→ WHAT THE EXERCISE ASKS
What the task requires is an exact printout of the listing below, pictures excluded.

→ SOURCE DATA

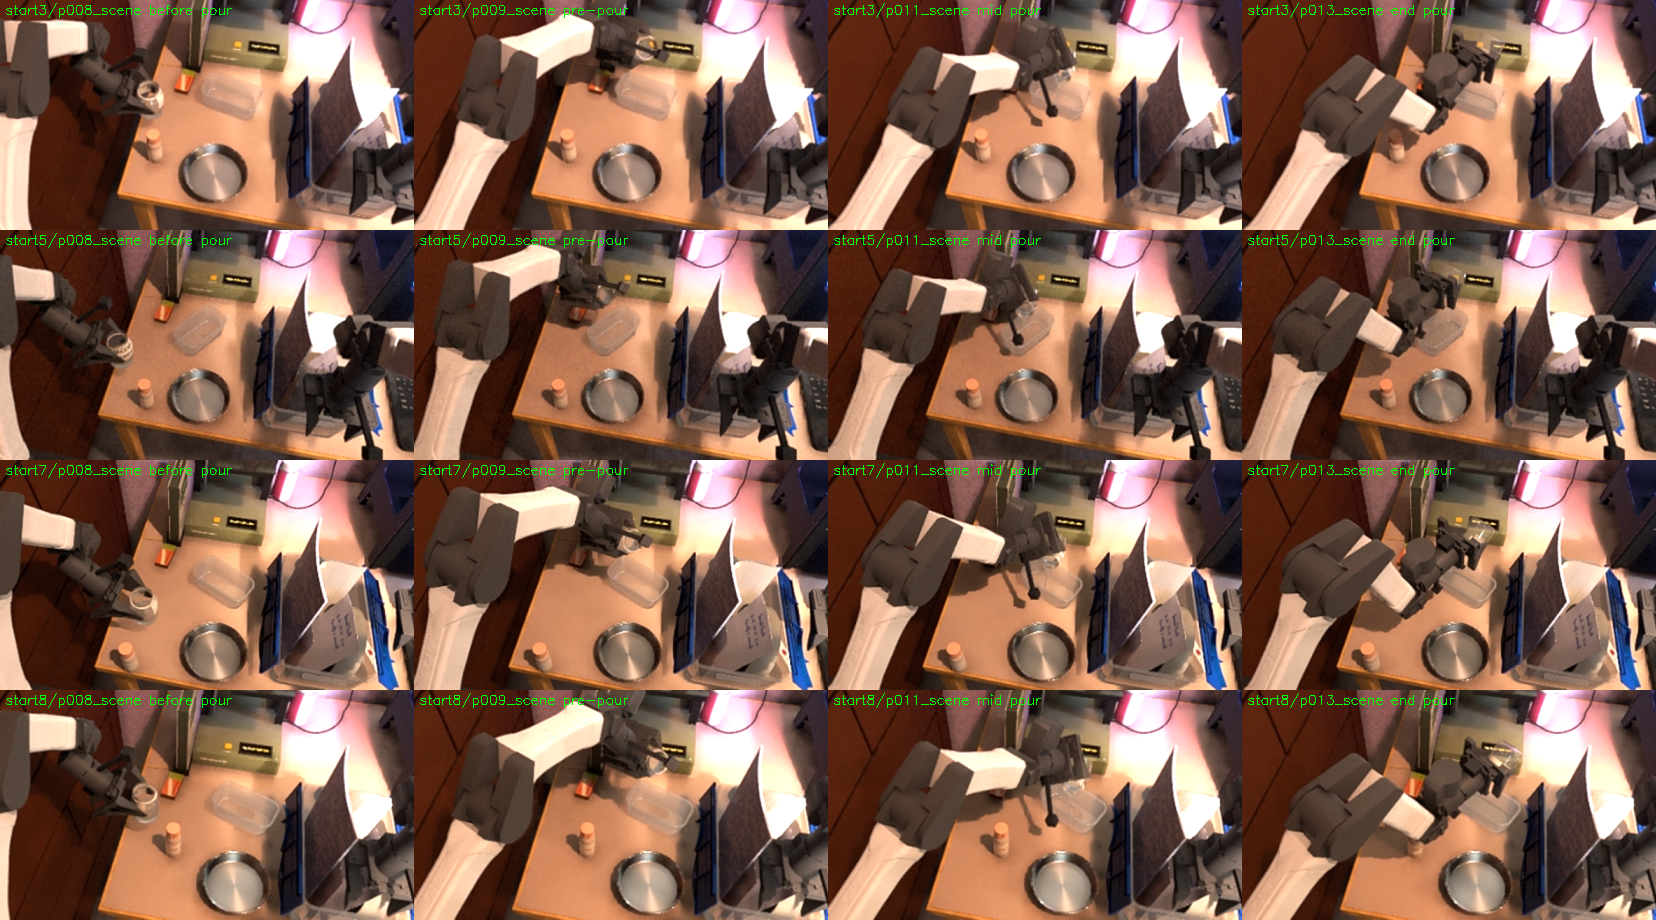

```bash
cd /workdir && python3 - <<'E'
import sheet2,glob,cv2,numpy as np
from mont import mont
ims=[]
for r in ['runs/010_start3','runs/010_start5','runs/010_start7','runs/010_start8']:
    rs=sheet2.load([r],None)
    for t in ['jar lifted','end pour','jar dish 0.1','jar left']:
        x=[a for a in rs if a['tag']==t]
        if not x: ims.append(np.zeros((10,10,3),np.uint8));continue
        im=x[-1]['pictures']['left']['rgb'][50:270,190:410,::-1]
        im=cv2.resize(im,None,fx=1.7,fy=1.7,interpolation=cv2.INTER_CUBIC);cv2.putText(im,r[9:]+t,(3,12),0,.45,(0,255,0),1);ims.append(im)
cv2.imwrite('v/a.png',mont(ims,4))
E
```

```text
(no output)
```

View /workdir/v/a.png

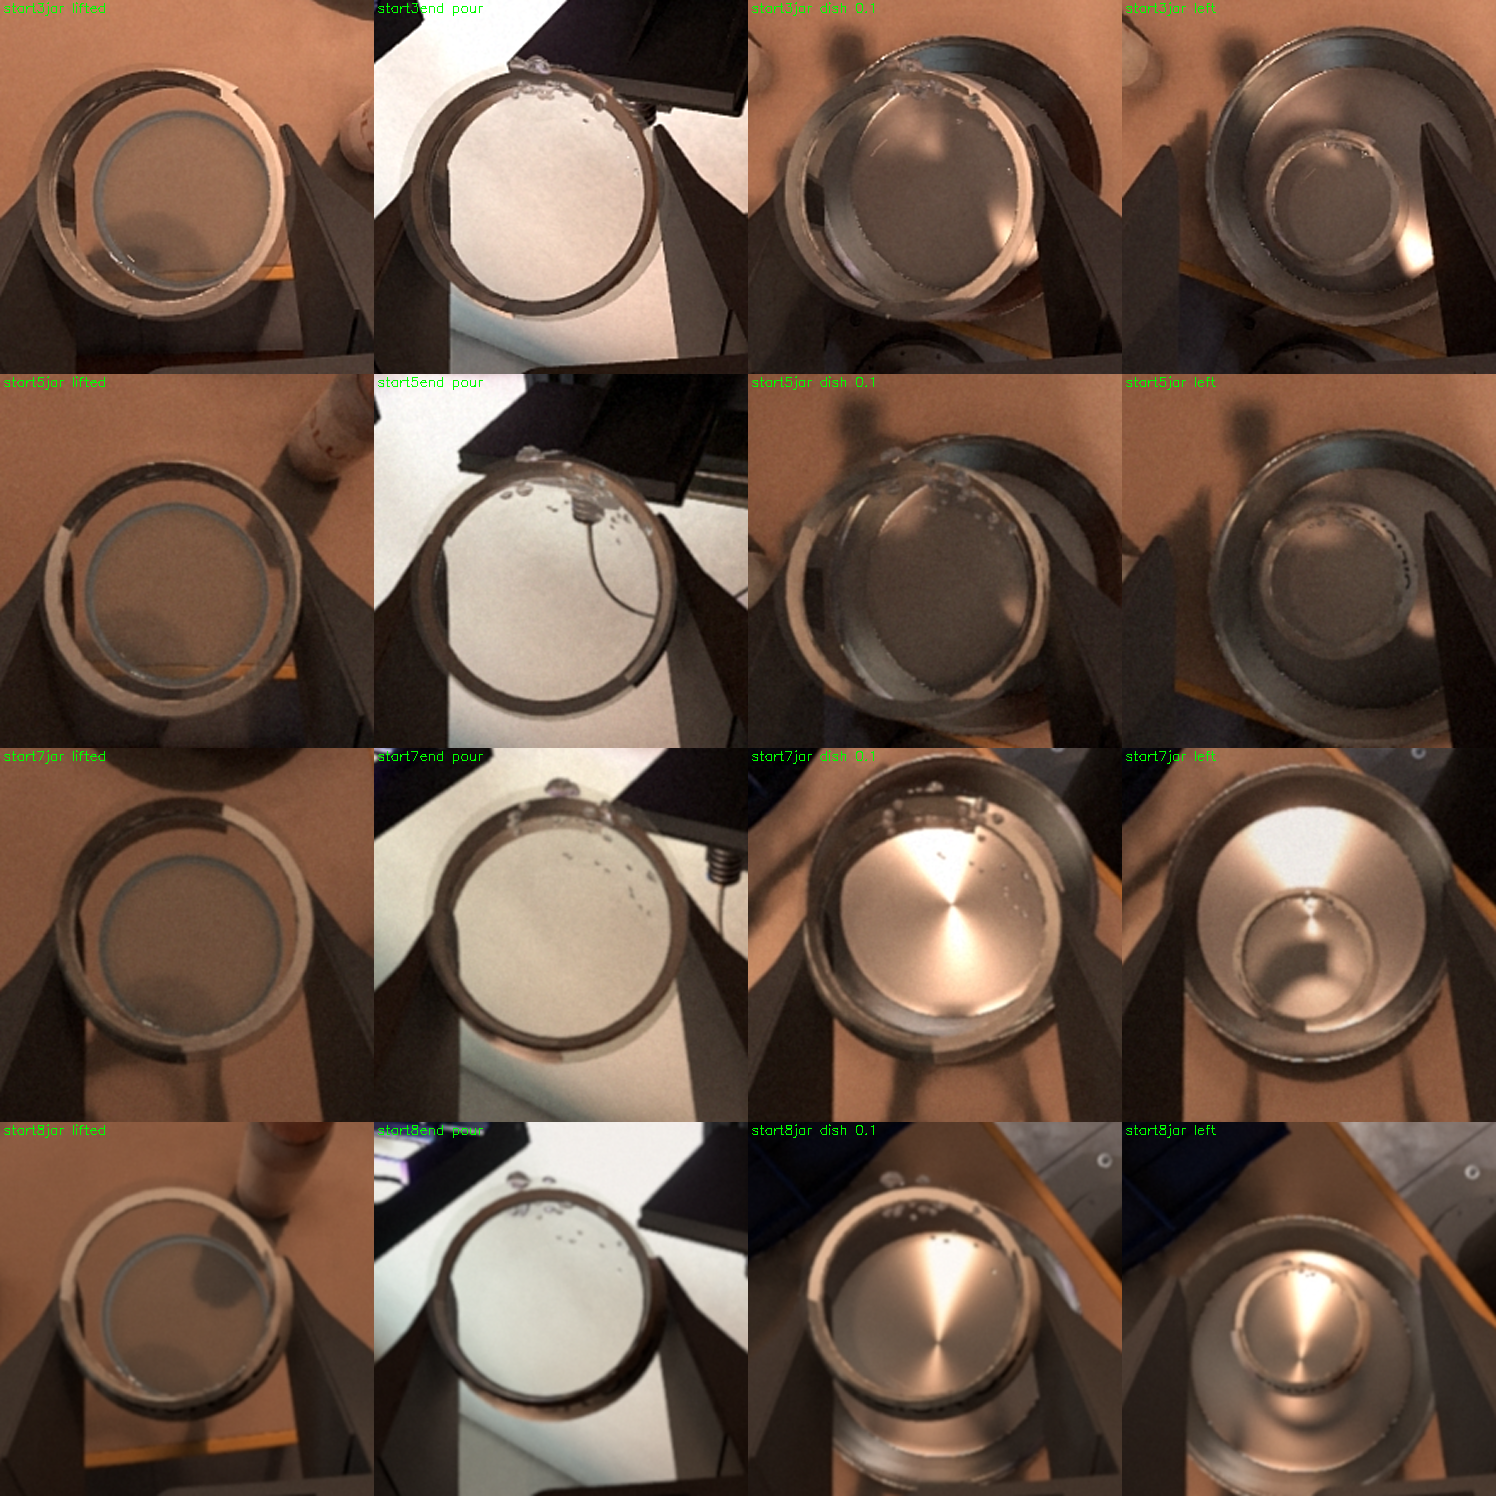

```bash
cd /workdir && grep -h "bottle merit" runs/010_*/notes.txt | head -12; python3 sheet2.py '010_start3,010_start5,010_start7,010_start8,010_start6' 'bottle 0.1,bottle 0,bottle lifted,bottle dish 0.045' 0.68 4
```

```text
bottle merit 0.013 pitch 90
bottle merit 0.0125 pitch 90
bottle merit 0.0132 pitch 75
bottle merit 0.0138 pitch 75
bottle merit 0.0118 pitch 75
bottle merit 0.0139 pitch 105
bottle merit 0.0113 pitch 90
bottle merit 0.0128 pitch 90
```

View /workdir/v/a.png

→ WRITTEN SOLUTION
```bash
cd /workdir && python3 - <<'E'
import sheet2,glob,cv2,numpy as np
from mont import mont
ims=[]
for r in ['runs/010_start3','runs/010_start5','runs/010_start7','runs/010_start8']:
    rs=sheet2.load([r],None)
    for t in ['jar lifted','end pour','jar dish 0.1','jar left']:
        x=[a for a in rs if a['tag']==t]
        if not x: ims.append(np.zeros((10,10,3),np.uint8));continue
        im=x[-1]['pictures']['left']['rgb'][50:270,190:410,::-1]
        im=cv2.resize(im,None,fx=1.7,fy=1.7,interpolation=cv2.INTER_CUBIC);cv2.putText(im,r[9:]+t,(3,12),0,.45,(0,255,0),1);ims.append(im)
cv2.imwrite('v/a.png',mont(ims,4))
E
```

```text
(no output)
```

View /workdir/v/a.png


```bash
cd /workdir && grep -h "bottle merit" runs/010_*/notes.txt | head -12; python3 sheet2.py '010_start3,010_start5,010_start7,010_start8,010_start6' 'bottle 0.1,bottle 0,bottle lifted,bottle dish 0.045' 0.68 4
```

```text
bottle merit 0.013 pitch 90
bottle merit 0.0125 pitch 90
bottle merit 0.0132 pitch 75
bottle merit 0.0138 pitch 75
bottle merit 0.0118 pitch 75
bottle merit 0.0139 pitch 105
bottle merit 0.0113 pitch 90
bottle merit 0.0128 pitch 90
```

View /workdir/v/a.png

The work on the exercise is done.